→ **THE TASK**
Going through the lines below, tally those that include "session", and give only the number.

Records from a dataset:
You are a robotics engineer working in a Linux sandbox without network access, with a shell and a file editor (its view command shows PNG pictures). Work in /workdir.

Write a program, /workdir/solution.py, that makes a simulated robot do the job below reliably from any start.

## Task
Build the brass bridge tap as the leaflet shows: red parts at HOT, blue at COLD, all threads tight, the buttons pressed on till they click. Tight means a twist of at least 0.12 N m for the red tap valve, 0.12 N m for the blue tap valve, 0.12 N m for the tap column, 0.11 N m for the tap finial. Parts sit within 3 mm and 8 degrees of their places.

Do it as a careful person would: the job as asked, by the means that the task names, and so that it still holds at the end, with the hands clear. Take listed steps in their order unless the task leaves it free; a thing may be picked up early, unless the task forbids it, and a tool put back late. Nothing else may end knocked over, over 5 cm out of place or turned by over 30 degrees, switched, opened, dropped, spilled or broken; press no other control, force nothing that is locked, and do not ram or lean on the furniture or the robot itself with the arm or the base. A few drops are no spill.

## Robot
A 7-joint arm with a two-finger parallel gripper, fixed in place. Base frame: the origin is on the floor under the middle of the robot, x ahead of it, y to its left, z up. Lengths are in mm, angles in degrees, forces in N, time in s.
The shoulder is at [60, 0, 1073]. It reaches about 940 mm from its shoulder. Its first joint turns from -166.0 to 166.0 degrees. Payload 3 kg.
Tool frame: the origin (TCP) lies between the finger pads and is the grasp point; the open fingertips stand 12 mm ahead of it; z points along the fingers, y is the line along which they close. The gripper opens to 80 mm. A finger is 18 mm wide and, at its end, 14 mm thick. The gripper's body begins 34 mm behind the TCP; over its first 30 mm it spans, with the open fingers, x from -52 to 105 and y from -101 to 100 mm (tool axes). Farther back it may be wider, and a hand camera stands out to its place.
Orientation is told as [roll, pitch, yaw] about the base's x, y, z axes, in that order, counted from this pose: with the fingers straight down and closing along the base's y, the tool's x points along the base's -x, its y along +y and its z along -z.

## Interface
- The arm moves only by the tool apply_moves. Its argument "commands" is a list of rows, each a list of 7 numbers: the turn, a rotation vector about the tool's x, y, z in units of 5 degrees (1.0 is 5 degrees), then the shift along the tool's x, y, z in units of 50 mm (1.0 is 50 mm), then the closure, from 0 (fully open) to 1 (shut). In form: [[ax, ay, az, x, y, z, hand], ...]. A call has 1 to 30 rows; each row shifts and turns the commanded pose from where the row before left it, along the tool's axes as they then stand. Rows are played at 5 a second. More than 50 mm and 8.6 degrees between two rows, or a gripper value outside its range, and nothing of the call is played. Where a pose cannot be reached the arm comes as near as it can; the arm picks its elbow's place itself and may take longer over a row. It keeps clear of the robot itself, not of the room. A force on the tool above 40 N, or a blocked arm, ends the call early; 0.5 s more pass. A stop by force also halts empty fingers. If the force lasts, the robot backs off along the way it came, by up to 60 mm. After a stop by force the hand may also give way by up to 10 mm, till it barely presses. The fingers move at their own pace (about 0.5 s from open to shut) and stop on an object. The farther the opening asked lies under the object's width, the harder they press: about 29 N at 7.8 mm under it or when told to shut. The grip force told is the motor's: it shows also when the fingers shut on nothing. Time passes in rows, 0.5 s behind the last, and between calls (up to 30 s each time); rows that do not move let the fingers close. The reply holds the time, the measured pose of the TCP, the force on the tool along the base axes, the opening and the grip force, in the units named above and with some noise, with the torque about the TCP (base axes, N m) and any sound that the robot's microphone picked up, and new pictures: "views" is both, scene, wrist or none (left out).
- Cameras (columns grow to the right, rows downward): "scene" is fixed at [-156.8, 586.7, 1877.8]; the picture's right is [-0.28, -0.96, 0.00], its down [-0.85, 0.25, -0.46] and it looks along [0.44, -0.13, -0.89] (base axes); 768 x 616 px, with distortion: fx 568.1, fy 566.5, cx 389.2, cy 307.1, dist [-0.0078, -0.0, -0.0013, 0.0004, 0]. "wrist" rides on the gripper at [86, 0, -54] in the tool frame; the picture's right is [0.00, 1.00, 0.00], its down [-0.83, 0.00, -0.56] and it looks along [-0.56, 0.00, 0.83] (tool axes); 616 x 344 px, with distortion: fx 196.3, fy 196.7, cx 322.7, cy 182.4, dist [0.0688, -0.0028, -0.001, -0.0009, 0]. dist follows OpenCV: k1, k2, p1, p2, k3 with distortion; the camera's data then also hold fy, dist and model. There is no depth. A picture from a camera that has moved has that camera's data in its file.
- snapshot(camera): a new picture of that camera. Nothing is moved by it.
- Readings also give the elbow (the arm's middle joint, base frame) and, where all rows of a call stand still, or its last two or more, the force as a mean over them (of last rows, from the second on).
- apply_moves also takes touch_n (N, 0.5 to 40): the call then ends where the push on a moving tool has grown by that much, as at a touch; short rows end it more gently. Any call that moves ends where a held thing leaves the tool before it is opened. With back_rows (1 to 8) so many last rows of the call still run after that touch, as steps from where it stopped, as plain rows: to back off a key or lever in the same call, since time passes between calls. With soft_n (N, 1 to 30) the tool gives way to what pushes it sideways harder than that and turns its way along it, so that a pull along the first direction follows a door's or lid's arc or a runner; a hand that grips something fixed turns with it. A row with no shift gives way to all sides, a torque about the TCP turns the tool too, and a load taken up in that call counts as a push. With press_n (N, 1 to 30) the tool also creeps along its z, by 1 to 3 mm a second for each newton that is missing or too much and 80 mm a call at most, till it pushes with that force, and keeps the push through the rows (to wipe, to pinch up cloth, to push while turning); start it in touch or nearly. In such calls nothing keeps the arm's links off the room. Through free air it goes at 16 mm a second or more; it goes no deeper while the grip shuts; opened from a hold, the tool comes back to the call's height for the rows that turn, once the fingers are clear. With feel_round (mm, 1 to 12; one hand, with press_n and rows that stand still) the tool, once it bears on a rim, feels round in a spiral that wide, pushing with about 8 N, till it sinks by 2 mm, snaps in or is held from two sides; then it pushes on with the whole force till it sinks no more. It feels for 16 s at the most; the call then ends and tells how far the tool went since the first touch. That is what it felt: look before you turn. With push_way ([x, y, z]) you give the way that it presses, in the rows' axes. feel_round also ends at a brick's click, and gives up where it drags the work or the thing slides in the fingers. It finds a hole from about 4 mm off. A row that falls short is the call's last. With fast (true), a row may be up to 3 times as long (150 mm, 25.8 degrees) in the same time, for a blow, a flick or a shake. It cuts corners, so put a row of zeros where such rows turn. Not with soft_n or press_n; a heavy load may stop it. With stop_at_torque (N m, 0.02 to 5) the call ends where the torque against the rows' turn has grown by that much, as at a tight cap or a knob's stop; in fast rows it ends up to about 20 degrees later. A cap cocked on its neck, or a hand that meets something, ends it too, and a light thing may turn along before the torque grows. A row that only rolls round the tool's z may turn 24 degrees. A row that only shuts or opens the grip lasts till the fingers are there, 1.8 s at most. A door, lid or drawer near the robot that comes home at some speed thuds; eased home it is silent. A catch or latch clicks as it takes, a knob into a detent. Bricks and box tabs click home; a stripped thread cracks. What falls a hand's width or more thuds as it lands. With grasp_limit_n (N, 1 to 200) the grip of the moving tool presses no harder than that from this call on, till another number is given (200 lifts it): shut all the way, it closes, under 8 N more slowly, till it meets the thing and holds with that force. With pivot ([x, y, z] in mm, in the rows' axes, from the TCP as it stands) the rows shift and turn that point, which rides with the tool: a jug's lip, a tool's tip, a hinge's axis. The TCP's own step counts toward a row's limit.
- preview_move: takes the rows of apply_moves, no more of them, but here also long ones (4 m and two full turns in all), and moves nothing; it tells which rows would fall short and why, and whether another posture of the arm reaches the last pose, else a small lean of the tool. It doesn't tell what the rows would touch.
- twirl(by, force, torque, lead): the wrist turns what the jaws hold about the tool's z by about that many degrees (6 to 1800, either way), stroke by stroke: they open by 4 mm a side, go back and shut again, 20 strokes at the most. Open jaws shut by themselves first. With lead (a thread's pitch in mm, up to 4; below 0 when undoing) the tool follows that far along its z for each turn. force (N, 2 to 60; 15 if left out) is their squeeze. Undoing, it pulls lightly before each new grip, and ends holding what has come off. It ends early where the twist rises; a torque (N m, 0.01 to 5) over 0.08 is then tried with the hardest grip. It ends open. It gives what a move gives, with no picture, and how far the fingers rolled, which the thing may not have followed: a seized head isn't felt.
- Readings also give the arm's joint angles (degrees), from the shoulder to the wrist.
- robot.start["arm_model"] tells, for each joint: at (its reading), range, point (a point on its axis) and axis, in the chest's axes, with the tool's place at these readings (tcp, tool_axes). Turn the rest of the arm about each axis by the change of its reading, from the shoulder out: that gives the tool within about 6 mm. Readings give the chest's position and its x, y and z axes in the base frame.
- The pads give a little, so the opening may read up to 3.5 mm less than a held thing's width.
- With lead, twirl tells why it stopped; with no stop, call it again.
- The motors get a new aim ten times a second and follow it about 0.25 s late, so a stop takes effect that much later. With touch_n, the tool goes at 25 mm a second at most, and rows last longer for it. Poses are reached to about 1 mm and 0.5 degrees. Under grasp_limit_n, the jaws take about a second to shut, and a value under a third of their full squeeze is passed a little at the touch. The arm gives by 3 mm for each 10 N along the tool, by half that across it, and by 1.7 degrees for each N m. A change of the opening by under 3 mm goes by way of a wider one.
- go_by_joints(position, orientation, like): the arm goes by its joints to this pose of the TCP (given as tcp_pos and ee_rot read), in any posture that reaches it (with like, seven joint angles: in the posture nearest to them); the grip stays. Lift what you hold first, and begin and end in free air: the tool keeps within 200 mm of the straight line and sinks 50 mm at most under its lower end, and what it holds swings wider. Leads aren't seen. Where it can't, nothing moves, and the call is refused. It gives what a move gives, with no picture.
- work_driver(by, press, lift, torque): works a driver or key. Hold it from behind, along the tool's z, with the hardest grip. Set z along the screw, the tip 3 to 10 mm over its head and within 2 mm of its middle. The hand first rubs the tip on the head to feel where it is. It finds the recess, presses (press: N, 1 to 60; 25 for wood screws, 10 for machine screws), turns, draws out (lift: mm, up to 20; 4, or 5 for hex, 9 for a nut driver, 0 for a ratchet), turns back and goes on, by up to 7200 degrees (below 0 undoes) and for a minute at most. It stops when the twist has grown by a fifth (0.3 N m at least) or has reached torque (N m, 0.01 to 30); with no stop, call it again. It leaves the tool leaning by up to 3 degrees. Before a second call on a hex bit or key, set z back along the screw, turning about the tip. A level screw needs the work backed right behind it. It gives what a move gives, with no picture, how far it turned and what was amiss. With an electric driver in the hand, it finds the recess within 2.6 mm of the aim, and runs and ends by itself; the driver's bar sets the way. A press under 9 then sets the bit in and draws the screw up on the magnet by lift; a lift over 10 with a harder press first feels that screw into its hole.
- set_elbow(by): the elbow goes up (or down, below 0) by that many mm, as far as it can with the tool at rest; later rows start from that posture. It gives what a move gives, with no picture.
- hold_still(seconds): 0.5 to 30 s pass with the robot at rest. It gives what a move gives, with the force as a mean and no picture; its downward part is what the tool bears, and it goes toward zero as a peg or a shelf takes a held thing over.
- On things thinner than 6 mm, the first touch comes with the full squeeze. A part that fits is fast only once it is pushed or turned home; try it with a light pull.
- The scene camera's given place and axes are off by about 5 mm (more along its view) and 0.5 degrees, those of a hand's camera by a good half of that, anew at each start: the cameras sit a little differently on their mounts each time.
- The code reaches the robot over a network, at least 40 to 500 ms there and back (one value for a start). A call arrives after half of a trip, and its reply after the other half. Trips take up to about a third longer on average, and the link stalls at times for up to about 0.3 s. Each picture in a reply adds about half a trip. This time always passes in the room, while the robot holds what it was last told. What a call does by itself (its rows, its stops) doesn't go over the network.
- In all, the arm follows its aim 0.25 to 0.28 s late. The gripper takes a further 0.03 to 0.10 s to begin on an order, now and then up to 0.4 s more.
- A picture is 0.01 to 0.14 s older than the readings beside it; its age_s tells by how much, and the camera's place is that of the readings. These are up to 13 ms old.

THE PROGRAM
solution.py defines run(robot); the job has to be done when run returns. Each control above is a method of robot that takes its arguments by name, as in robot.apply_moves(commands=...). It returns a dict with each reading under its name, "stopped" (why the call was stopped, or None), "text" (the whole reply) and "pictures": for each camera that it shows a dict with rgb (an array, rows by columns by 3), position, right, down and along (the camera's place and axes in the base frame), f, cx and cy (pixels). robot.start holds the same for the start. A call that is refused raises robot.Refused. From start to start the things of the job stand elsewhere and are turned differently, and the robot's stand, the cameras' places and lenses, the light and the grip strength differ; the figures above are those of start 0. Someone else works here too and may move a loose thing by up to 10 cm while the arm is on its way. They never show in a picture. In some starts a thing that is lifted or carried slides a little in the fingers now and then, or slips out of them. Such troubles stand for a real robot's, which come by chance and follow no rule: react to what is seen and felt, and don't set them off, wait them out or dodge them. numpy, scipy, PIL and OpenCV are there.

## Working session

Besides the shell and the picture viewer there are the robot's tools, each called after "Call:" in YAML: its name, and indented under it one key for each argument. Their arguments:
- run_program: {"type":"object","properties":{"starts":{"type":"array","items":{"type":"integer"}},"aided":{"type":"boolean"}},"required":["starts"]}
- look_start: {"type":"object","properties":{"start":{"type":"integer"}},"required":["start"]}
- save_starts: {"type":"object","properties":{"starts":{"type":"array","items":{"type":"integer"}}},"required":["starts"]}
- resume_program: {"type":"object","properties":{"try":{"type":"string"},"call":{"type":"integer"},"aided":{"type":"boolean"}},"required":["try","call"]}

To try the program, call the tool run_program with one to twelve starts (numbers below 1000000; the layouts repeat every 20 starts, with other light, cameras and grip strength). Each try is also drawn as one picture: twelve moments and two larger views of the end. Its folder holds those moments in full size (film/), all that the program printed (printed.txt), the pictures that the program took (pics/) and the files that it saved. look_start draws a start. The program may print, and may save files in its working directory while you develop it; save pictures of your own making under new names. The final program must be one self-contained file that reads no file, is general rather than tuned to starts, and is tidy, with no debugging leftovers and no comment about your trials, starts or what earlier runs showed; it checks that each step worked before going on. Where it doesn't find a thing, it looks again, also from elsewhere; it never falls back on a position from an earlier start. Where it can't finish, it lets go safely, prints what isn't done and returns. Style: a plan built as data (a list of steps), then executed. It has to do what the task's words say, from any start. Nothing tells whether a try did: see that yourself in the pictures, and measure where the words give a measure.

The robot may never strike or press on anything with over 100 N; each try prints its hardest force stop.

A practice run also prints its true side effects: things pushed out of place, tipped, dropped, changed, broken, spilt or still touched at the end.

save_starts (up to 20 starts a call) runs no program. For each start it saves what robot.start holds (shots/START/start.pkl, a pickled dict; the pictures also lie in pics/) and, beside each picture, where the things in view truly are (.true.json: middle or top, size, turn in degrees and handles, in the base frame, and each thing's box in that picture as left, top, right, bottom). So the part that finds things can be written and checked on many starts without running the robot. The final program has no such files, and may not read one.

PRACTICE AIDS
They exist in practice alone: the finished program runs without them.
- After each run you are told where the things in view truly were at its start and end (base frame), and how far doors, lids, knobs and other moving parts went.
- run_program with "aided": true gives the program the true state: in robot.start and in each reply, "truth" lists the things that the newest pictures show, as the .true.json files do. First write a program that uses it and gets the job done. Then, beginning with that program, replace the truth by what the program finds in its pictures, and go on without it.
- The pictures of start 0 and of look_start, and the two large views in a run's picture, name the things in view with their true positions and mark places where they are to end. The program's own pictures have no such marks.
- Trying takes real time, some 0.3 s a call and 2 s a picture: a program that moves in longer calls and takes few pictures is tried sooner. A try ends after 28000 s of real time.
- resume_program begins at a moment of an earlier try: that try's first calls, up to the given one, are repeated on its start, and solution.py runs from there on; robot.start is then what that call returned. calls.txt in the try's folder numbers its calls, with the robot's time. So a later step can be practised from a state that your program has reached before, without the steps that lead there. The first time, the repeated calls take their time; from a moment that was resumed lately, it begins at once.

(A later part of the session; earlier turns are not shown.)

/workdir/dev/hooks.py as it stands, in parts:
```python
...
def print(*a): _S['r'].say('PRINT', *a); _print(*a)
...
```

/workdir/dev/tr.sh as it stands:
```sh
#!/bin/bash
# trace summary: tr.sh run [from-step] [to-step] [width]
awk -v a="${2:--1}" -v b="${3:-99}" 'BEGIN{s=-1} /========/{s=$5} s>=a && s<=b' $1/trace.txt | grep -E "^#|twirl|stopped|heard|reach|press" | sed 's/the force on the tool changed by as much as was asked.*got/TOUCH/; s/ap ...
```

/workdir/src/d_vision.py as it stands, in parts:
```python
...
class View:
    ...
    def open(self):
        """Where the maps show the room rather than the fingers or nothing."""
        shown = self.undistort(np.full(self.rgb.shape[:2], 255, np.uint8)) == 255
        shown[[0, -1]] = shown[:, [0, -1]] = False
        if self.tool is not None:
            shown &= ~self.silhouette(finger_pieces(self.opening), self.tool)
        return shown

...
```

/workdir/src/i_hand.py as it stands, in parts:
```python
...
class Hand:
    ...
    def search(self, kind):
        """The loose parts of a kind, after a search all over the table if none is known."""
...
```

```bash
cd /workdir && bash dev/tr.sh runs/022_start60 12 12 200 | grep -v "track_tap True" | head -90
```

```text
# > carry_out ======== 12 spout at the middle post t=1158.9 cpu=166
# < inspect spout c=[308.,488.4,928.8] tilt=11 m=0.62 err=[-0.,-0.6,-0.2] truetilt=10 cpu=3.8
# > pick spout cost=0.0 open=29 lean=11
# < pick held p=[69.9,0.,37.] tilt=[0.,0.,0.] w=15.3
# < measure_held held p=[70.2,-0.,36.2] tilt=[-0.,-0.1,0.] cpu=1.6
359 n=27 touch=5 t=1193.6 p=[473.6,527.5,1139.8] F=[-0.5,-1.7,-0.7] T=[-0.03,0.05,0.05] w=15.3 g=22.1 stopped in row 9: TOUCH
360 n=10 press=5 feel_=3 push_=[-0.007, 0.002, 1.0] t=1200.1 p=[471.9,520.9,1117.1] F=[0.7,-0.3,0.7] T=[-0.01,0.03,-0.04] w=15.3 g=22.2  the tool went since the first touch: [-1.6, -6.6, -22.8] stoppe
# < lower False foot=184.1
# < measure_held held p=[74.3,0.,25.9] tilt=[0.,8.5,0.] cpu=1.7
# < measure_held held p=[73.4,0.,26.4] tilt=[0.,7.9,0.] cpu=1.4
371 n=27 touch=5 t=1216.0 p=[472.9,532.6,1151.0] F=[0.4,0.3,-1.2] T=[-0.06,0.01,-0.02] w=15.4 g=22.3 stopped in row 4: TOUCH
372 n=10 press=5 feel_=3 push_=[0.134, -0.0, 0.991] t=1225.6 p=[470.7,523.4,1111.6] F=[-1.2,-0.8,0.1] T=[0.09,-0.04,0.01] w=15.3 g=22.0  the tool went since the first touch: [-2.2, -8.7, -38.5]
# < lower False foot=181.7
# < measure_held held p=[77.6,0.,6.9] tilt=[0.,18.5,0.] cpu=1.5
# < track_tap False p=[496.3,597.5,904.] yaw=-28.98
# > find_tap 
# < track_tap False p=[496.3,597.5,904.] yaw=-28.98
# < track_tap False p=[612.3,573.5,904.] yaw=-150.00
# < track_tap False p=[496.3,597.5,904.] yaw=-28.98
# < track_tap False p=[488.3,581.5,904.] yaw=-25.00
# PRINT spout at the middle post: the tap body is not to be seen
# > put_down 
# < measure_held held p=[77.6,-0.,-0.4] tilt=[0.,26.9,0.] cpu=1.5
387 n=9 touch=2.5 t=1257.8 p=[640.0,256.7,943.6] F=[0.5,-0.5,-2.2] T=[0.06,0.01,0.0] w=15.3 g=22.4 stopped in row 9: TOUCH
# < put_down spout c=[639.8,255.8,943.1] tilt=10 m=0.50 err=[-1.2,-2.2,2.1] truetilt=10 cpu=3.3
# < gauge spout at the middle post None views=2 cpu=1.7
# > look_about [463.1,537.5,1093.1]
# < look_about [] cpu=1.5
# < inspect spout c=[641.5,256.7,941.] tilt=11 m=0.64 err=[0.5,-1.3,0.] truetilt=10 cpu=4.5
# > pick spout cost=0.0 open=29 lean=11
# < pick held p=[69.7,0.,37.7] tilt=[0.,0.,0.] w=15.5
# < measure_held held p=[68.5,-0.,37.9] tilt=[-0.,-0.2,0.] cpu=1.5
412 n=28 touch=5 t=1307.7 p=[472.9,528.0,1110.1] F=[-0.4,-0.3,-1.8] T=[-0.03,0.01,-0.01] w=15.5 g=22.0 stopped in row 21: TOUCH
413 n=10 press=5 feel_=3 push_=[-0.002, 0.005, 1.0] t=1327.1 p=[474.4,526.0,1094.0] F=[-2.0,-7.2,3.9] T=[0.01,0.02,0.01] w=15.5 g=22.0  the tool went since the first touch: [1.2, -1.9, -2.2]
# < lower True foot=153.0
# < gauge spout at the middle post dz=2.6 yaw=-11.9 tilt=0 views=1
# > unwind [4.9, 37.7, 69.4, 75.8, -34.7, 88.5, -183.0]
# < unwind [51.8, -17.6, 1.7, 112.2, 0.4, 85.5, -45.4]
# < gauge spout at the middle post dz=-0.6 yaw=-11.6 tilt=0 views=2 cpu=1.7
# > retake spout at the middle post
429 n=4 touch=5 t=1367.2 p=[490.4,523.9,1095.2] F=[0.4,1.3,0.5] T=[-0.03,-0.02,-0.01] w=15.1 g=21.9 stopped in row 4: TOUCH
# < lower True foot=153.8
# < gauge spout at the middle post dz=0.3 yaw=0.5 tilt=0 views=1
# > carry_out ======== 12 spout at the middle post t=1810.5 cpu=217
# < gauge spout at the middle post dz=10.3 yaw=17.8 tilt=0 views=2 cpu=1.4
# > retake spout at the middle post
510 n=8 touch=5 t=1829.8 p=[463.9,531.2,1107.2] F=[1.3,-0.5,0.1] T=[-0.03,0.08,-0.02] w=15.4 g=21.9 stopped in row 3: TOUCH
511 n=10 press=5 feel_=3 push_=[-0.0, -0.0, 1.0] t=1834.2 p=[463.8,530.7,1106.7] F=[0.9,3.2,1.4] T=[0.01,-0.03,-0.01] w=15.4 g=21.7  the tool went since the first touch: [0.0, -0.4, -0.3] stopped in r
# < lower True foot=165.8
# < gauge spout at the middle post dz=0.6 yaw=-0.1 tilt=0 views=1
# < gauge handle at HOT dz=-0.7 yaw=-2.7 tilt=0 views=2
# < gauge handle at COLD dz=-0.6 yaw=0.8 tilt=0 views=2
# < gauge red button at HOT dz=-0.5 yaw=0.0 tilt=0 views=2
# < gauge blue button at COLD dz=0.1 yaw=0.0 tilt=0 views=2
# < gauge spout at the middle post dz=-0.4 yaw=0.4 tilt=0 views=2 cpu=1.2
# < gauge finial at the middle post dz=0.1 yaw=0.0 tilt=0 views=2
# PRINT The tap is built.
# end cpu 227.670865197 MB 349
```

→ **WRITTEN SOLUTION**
2